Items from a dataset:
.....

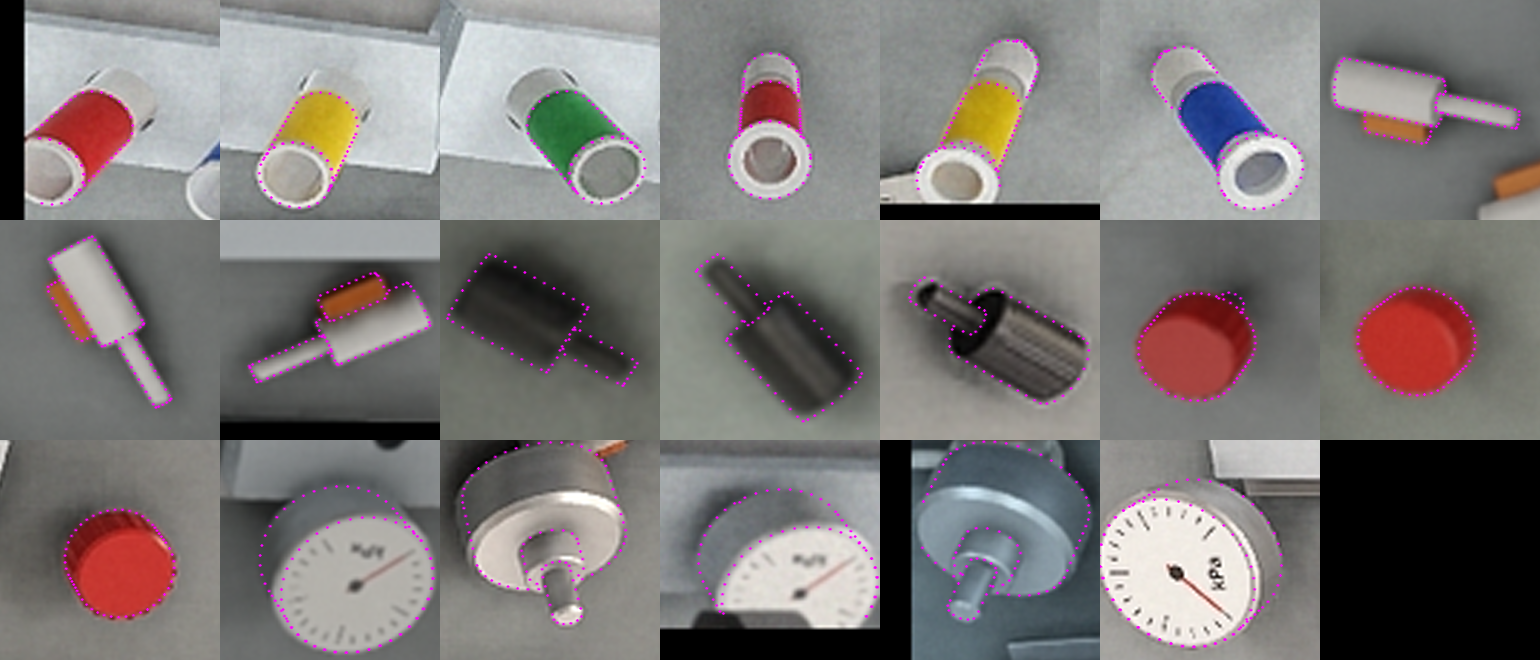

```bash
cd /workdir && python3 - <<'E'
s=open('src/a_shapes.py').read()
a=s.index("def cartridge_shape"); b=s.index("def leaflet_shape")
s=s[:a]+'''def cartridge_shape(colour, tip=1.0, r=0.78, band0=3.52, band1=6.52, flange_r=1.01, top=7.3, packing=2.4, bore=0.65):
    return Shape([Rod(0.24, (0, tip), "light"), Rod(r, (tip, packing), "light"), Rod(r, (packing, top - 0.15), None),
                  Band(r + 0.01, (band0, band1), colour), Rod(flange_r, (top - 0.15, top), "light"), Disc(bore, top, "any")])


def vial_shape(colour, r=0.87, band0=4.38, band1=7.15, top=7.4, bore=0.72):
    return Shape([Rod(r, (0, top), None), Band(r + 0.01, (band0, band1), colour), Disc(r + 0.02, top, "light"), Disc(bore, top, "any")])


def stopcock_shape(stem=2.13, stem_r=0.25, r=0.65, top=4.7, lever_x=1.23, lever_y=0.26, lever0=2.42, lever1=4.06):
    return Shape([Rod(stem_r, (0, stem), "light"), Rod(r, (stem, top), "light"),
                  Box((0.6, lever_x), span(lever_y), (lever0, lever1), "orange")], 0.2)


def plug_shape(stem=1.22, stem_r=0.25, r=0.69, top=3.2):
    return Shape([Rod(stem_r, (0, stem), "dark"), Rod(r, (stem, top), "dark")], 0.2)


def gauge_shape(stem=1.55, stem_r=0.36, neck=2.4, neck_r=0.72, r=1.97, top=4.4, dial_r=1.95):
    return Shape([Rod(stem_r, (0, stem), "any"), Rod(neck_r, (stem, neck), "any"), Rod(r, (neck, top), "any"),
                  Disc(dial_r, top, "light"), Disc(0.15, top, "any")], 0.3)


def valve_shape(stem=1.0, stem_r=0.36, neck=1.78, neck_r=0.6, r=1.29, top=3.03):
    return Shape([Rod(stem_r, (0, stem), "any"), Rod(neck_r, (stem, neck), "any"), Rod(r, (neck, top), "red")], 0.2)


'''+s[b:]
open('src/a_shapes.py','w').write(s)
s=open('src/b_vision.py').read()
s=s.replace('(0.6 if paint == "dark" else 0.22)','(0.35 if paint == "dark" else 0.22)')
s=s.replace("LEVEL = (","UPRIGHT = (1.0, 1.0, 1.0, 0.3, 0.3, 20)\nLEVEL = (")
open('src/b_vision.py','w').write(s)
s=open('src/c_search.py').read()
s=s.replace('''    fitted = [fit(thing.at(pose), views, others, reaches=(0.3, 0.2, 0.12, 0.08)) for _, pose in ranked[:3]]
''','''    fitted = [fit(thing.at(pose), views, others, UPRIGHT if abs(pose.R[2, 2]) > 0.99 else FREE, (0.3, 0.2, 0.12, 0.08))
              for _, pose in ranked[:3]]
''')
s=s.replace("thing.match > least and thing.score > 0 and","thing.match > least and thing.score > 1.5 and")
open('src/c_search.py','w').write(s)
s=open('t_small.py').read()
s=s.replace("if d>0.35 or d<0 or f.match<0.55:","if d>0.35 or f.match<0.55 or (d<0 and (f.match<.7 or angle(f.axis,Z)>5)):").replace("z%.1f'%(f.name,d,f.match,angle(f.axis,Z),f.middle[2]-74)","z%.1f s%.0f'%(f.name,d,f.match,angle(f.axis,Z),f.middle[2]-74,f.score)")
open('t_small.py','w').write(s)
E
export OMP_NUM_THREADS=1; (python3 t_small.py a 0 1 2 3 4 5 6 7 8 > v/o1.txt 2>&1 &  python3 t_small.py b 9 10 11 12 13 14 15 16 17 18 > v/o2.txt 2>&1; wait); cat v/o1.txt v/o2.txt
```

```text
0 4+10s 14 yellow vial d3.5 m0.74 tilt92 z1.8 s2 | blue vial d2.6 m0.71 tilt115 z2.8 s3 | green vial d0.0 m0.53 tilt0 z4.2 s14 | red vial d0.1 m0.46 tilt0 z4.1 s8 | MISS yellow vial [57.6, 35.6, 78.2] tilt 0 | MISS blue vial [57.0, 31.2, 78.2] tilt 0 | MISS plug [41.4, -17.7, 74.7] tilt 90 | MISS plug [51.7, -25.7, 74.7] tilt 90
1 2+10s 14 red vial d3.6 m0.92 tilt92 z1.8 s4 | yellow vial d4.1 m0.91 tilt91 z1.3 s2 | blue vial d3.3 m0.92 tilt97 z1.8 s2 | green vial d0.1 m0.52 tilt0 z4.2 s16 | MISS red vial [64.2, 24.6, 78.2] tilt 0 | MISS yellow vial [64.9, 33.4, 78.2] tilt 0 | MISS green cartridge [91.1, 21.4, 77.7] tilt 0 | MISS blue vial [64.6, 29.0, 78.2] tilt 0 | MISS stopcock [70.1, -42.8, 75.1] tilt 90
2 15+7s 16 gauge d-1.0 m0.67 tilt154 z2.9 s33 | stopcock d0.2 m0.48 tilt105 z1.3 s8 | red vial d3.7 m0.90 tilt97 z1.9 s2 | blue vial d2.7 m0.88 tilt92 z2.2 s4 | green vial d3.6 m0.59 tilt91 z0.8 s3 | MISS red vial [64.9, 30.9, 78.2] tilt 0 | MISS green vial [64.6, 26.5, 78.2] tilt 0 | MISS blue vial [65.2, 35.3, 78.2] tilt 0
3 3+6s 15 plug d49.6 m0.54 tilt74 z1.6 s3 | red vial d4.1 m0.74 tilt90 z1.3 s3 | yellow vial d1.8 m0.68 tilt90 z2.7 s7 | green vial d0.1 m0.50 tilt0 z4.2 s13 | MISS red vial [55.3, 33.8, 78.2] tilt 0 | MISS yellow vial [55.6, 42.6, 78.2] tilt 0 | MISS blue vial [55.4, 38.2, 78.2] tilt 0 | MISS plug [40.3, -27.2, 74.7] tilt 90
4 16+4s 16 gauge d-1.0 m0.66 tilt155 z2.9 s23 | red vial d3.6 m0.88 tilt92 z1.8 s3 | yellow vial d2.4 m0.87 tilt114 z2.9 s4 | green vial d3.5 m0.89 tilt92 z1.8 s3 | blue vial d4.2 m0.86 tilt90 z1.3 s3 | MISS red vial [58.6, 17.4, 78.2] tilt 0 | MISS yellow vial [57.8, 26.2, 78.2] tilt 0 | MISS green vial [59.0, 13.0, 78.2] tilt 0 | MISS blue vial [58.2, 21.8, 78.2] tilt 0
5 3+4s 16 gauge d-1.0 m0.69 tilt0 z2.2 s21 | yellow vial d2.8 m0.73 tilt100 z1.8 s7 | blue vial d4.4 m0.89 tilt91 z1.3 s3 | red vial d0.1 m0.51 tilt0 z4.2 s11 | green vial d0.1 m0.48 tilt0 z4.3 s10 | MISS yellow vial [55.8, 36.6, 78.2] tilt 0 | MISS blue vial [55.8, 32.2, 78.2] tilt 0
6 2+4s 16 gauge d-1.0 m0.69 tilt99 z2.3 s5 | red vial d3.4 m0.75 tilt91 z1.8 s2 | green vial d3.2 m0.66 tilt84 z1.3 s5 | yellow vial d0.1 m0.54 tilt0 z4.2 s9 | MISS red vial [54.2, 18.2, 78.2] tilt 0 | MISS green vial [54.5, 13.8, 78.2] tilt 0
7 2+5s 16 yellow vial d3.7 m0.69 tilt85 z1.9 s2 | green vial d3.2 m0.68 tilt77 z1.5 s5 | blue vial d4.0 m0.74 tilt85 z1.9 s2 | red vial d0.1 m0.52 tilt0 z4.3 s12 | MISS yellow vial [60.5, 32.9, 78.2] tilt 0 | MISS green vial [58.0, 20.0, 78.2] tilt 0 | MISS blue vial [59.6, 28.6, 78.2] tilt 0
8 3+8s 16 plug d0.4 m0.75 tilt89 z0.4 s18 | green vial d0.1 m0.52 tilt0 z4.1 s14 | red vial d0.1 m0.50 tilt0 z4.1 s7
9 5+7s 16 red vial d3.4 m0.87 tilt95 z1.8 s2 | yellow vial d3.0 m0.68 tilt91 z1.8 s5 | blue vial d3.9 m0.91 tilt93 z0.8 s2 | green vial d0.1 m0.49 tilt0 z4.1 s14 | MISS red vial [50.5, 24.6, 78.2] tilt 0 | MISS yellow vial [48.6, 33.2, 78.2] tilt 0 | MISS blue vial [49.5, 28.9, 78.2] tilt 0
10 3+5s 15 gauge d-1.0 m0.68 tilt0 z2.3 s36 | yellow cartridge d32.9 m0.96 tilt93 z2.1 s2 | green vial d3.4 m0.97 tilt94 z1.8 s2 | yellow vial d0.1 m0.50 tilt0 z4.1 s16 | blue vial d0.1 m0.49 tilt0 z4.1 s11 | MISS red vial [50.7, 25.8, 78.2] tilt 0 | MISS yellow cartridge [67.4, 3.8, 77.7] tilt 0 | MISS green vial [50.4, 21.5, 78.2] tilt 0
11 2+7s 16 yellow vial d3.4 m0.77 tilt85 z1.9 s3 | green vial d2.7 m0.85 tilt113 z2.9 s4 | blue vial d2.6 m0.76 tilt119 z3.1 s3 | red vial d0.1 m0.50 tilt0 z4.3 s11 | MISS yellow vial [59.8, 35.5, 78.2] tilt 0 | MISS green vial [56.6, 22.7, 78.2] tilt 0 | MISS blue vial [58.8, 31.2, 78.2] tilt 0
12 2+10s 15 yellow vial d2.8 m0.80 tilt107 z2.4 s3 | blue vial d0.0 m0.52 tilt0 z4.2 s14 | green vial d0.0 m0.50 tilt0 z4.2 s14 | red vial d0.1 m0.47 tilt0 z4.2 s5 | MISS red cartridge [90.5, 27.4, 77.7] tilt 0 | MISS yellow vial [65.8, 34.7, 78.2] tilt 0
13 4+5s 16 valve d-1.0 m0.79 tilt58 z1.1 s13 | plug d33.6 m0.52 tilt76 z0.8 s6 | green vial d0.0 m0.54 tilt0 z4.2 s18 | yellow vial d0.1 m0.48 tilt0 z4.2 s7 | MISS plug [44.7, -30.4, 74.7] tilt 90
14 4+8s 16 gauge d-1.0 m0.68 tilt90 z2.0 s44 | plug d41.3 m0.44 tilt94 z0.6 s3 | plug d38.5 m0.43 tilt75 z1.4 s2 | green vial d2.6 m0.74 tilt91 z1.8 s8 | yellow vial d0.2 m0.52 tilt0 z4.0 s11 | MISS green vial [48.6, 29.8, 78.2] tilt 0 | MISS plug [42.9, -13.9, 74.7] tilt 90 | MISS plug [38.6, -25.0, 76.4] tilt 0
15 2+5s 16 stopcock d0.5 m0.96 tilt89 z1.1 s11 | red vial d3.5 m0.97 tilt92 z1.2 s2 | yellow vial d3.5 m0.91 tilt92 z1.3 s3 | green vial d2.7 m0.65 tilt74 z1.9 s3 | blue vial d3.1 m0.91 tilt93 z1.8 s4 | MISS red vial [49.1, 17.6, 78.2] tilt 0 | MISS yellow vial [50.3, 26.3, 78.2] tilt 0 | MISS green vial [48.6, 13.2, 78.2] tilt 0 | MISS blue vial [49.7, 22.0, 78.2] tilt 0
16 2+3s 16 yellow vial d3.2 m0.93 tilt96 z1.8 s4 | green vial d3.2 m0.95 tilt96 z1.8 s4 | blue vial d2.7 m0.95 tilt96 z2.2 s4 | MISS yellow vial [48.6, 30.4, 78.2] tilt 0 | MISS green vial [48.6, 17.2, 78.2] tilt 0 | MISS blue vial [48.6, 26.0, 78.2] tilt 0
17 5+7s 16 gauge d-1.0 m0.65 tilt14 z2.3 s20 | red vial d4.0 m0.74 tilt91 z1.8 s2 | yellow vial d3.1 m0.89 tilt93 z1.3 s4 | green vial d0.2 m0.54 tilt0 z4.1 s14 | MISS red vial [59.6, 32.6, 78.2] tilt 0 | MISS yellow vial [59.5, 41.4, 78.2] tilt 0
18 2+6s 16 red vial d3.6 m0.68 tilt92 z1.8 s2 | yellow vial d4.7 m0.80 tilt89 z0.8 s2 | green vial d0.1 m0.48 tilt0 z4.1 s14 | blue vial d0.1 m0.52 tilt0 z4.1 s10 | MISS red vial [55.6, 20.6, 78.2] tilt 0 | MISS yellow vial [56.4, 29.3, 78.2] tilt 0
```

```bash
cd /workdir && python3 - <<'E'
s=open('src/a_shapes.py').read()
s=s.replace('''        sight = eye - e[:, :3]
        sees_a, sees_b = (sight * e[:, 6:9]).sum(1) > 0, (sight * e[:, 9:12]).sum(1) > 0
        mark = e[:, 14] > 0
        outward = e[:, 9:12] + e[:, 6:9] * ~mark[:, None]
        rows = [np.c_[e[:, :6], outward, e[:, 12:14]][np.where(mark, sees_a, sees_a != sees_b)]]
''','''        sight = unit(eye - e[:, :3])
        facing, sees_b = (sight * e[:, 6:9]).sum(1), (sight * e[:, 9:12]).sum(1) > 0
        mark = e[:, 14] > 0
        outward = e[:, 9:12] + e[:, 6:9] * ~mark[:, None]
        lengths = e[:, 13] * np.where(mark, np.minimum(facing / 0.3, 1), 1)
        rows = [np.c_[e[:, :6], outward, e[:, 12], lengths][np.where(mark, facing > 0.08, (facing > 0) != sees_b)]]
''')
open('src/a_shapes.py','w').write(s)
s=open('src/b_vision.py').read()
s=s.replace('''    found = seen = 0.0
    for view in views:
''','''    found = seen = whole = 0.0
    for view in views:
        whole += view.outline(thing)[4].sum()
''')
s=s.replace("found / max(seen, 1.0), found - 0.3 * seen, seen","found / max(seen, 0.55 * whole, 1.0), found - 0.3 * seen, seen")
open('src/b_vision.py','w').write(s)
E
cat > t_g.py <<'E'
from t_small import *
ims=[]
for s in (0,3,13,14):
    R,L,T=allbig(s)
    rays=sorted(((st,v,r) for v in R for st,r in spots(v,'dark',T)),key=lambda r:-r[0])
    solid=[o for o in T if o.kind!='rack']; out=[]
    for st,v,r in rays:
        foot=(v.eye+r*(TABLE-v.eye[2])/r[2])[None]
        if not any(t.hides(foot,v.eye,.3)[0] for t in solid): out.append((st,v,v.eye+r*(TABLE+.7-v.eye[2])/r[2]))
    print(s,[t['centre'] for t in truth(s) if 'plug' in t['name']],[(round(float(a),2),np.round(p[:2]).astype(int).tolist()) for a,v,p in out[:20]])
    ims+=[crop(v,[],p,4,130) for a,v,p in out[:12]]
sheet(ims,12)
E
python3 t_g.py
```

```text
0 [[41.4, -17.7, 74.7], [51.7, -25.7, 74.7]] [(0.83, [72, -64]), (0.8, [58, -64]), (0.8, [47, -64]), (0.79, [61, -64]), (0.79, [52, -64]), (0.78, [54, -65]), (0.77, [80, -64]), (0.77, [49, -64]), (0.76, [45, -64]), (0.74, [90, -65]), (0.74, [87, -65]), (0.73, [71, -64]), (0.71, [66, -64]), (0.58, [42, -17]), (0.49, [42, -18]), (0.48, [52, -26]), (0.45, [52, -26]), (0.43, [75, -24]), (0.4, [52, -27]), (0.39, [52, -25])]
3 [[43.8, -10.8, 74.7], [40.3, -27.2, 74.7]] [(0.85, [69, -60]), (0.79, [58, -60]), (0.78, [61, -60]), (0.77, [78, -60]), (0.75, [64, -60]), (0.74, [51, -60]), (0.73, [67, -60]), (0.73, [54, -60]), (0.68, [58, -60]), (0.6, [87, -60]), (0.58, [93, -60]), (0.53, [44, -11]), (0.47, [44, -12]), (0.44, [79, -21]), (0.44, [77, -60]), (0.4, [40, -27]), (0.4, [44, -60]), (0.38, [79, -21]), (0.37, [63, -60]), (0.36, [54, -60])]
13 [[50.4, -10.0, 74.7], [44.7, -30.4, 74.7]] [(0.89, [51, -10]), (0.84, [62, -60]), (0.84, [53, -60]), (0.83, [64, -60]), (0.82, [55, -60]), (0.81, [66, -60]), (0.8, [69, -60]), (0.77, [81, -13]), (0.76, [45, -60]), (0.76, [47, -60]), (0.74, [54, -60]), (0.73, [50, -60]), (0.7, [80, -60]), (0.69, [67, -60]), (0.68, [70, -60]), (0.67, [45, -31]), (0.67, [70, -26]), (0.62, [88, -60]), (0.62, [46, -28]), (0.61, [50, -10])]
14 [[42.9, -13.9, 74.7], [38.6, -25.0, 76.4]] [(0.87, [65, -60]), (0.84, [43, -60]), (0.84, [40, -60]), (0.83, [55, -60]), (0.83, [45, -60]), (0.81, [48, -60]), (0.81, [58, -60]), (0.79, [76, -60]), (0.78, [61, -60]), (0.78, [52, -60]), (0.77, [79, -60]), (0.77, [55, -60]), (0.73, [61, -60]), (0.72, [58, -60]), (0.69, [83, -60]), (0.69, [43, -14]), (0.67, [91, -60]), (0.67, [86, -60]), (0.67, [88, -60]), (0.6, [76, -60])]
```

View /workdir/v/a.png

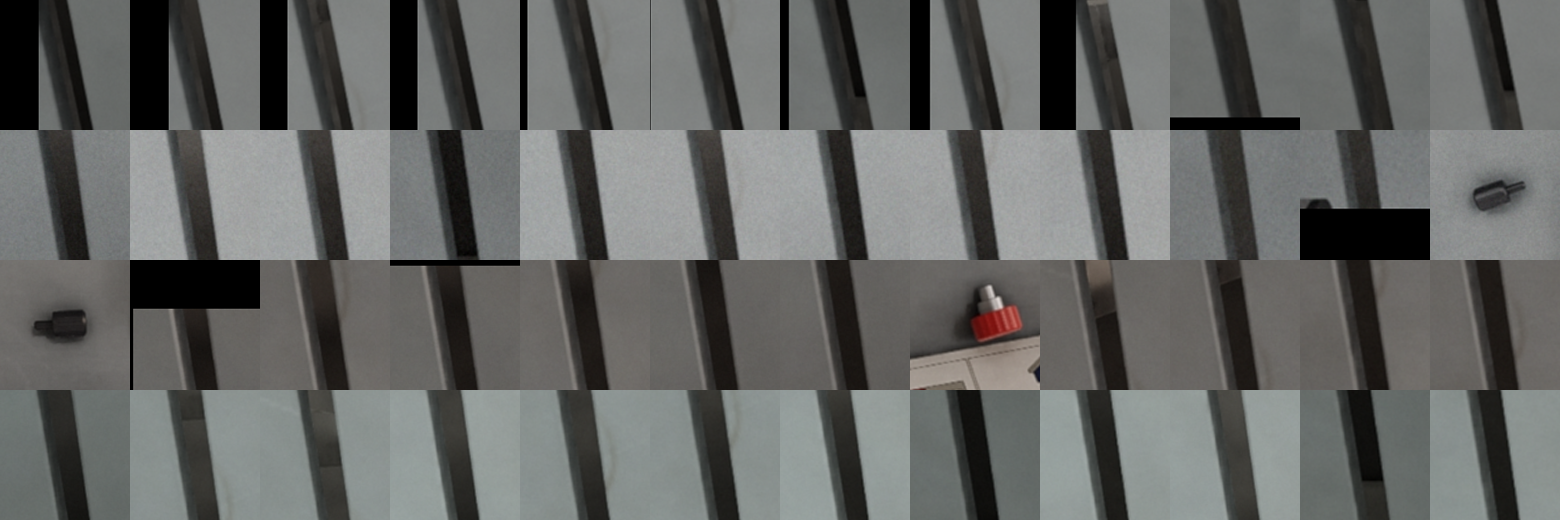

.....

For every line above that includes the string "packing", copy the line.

s=s[:a]+'''def cartridge_shape(colour, tip=1.0, r=0.78, band0=3.52, band1=6.52, flange_r=1.01, top=7.3, packing=2.4, bore=0.65):
    return Shape([Rod(0.24, (0, tip), "light"), Rod(r, (tip, packing), "light"), Rod(r, (packing, top - 0.15), None),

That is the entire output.